What will be the effect: Those investing in high premium ULIP will now have to pay tax. The government has made these changes to prevent high-income tax payers from using ULIPs as tax-free investment instruments. A large part of the ULIP premium is invested in the stock market, so the government argued that it should not get tax exemption like traditional insurance.
6. Cheap-cheaper: 150-200 products to change custom duty
What has changed: In the budget presented in February, the government had reduced custom duty on some products and increased on some. This will affect around 150-200 products. Generally, changes in custom duty are applied from 1 April 2025, the beginning of the financial year.
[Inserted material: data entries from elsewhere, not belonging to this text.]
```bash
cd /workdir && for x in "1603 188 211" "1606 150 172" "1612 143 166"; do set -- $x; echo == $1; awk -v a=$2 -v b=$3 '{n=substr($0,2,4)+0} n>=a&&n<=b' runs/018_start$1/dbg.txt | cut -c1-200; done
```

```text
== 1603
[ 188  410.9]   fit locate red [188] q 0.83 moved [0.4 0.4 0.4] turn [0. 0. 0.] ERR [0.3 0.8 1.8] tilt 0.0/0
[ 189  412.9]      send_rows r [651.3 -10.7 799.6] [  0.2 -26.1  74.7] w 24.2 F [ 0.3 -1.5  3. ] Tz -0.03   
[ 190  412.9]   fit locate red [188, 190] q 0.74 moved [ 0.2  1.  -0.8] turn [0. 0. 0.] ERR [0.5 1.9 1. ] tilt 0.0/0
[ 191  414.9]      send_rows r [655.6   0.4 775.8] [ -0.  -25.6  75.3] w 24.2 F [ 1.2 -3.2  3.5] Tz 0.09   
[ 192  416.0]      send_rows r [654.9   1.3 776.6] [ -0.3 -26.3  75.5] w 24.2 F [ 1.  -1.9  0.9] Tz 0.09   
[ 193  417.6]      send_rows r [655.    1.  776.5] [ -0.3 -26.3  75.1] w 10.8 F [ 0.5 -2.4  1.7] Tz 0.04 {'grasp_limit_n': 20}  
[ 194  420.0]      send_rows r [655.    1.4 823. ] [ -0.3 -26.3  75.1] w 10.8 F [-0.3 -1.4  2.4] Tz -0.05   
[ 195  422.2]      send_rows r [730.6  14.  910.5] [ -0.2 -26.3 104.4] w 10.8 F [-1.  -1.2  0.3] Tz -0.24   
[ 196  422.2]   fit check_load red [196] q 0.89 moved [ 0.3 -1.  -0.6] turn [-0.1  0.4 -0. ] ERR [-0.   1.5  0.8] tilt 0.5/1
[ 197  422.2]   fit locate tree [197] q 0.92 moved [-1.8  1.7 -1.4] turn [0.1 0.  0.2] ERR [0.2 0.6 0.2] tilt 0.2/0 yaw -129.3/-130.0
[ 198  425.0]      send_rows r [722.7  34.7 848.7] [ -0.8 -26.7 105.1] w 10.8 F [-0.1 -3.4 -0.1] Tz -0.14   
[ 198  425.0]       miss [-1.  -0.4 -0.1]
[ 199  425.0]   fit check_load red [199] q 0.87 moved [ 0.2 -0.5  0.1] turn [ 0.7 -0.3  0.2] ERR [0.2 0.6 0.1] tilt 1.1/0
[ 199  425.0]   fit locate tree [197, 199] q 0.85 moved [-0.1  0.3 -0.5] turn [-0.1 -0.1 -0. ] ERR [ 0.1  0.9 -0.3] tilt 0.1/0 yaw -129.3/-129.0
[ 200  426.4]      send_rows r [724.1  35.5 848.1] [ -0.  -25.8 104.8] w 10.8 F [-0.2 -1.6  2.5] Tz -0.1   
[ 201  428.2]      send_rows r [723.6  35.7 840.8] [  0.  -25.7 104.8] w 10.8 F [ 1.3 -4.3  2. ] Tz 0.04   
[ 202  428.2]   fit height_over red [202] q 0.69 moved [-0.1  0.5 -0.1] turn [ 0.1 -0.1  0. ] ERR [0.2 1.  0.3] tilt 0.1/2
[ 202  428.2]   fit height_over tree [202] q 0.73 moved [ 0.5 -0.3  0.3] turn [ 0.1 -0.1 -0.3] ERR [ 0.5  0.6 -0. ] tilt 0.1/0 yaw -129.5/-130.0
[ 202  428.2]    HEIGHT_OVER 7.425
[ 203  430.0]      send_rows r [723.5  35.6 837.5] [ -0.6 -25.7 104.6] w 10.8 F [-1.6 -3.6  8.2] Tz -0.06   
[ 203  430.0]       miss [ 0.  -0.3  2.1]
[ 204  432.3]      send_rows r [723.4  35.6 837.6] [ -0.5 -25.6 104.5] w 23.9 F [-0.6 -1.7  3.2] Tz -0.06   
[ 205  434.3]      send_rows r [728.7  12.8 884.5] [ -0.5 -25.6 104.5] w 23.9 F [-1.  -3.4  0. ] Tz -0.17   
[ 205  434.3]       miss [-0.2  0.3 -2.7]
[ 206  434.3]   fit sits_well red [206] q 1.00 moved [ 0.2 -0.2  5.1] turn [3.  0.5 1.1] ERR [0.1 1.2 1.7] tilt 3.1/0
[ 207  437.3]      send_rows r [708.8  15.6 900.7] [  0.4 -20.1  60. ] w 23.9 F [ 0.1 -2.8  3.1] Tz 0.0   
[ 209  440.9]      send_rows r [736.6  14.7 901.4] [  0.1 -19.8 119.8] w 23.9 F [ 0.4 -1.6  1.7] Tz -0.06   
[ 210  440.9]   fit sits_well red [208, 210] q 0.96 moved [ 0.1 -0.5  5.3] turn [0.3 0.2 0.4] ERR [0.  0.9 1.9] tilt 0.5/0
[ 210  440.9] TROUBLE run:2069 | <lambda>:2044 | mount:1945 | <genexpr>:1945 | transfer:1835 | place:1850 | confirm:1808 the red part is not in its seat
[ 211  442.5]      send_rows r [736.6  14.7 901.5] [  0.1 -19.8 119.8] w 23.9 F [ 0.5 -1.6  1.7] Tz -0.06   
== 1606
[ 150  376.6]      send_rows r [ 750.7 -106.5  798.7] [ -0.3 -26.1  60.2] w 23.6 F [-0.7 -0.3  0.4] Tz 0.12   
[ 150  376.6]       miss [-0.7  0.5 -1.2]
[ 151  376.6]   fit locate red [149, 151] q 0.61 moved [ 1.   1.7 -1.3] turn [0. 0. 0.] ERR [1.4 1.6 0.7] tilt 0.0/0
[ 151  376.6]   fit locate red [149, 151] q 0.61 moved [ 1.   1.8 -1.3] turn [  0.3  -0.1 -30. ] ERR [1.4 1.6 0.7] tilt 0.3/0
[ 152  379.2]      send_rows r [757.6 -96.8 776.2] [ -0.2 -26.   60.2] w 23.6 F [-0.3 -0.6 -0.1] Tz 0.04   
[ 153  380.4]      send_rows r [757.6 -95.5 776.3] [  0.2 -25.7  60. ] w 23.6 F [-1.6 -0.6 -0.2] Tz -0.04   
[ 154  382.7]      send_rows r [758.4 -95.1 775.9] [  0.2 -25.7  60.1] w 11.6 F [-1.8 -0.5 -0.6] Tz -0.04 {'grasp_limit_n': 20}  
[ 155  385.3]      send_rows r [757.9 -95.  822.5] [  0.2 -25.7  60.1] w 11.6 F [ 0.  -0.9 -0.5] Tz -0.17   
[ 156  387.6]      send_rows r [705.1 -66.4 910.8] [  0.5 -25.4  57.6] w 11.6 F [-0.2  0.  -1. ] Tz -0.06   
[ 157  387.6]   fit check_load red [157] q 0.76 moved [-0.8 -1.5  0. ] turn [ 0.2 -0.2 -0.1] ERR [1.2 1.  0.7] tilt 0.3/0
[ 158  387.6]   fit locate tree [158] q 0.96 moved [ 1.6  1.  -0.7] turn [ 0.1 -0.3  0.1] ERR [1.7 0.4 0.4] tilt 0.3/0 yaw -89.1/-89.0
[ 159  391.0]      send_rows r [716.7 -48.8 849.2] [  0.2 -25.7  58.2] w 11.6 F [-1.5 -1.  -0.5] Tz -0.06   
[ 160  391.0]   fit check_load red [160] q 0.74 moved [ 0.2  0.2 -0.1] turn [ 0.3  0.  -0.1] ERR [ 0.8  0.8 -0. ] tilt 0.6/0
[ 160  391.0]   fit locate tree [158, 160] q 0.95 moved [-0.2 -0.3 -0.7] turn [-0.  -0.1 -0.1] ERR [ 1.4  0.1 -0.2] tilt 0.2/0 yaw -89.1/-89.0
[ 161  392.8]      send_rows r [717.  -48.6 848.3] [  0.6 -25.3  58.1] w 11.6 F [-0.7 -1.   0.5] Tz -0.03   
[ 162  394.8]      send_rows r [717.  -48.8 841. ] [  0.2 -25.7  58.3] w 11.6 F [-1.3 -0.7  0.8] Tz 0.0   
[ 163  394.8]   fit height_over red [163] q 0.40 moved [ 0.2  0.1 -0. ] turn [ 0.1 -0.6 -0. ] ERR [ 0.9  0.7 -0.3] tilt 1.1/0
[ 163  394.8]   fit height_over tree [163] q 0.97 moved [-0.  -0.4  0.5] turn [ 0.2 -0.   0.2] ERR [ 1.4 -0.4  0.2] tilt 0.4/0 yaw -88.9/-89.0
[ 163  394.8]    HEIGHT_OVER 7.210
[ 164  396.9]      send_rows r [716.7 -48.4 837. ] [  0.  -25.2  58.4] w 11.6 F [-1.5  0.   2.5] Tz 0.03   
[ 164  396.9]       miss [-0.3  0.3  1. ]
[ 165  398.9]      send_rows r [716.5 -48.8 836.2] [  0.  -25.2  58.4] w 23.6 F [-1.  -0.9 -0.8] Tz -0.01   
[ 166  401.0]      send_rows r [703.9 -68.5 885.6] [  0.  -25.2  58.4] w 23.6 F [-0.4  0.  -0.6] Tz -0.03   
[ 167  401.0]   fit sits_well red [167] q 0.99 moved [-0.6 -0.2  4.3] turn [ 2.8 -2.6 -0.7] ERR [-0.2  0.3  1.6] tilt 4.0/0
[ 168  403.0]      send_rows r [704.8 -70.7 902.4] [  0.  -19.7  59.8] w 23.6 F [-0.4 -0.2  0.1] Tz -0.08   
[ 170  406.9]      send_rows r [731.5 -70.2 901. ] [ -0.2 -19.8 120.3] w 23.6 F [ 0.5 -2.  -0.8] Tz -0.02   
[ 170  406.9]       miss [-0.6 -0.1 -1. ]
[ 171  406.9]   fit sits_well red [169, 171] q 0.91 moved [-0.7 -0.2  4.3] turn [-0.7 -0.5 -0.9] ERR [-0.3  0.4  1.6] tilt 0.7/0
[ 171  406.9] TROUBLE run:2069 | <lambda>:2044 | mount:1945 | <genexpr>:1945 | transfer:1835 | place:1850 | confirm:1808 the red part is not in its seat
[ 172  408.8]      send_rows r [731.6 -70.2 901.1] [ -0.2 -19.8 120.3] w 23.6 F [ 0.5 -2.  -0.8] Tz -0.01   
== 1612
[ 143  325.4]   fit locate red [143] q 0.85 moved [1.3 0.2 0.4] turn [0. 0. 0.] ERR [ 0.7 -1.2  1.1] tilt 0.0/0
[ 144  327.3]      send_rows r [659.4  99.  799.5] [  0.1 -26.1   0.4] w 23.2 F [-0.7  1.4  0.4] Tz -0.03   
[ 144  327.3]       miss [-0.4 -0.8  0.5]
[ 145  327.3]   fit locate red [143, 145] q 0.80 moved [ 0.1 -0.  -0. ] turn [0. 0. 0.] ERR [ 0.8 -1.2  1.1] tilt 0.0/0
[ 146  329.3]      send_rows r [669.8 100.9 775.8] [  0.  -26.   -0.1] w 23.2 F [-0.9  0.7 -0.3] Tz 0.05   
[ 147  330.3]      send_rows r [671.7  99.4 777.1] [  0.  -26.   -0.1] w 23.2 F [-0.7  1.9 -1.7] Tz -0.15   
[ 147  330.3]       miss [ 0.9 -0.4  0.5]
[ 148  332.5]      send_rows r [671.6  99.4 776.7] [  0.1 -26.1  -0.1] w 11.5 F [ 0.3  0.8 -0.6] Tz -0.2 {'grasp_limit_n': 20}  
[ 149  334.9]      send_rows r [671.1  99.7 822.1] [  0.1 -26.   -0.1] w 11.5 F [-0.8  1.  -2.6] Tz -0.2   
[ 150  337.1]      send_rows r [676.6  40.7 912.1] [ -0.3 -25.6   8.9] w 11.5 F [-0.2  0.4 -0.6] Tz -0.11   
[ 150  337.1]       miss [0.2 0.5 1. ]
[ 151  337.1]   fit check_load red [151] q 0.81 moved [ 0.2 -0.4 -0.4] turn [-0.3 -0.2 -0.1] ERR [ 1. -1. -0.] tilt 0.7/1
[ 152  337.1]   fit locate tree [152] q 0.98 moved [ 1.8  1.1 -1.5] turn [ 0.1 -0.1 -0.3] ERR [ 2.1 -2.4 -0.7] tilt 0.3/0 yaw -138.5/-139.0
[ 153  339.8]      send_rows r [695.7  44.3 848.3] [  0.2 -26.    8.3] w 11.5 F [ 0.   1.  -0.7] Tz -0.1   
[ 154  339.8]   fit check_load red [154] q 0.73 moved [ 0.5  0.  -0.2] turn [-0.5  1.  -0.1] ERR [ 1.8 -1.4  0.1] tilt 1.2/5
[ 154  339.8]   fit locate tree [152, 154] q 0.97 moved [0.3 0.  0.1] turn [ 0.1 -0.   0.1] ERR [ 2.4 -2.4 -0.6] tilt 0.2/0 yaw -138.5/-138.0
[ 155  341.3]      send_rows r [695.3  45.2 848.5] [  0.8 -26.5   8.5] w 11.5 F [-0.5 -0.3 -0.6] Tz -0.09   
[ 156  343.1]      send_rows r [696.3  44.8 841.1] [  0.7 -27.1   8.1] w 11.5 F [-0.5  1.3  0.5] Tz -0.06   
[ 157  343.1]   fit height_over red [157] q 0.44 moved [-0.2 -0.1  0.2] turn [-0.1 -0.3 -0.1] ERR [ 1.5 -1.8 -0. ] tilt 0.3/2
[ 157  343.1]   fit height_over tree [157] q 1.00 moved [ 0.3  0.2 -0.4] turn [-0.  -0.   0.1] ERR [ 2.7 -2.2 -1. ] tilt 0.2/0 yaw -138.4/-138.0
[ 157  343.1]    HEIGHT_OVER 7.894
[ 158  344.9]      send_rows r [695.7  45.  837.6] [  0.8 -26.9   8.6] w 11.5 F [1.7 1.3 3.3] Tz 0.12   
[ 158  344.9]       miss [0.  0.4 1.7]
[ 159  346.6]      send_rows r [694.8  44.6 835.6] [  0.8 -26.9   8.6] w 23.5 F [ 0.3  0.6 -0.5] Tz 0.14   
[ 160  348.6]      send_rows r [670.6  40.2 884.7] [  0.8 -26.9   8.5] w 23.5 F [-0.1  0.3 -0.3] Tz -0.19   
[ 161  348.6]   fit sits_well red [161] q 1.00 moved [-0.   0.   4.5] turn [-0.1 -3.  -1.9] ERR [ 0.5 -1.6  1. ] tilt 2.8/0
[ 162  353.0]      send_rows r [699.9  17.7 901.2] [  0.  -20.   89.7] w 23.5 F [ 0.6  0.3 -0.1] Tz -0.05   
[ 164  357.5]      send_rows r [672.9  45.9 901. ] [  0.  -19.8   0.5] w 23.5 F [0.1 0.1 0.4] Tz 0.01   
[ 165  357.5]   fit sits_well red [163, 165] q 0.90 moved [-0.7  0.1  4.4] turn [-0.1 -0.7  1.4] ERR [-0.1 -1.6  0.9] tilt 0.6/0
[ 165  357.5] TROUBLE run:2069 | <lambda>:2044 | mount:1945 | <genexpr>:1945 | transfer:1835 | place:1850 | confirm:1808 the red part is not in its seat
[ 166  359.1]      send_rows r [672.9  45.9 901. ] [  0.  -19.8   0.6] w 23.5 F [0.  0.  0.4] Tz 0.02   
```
However, the dates for the implementation of some changes depend on the notifications of the Central Indirect Taxes and Customs Board (CBIC). For example, in the previous budget, some custom duty changes (such as mobile phones and precious metals) came into force from 24 July 2024.
What will be the effect: Some things can be inexpensive and some expensive. The depreciation of custom duty affects the prices of things.
Items that can be cheap:
- Imported cars with an engine capacity of more than 40 thousand dollars or engine capacity of more than 3 thousand cc.
- Imported motorcycles in the form of CBU unit whose engine capacity does not exceed 1600 cc.
- Removing custom duty from 36 life saving drugs will reduce the cost of critical treatment.
- EVs can be cheap. Sakar has removed the duty of 35 capital goods for battery manufacturing.
- 28 capital goods were exempted from custom duty for mobile phone battery production.
Items that can be expensive:
- Smart meter solar cells, imported shoes, imported candles, imported boats and other ships, PVC Flex Films, PVC Flex Sheets, PVC Flex Banner, Cloth made of Neeting Process, LCD/LED TV
How long will the schemes announced in the budget be benefited?
- Social welfare schemes such as cash assistance for farmers, schemes for women, or employment schemes can start getting benefit from June-July.
- It takes time to benefit projects like road, rail, or school-hospital, because they are processed by planning, tender and construction.
Learn the entire process of budget in 7 points …
- Budget preparation: Budget is prepared by the Finance Ministry. Various ministries, departments and experts are consulted under the leadership of the Finance Minister.
- Budget presentation: Every year on 1 February, the Finance Minister presents the annual budget in the Lok Sabha. The budget speech contains the details of the government’s income and expenditure.
- Discussion in Parliament: After the budget is presented, it is discussed in a detailed discussion in the Lok Sabha and Rajya Sabha. MPs express their views on various aspects.
- Appropriation Bill: After discussion, it is introduced in both houses, which allows the government to withdraw funds from the integrated fund.
- Finance Bill: The Finance Bill is introduced in both Lok Sabha and Rajya Sabha to implement the tax changes proposed in the budget.
- President’s approval: After both bills (appropriation and finance) are passed by Parliament, they are sent to the President for approval.
- implement: After the President’s consent, they become laws and the budget comes into force. The budget applies for the financial year starting from 1 April.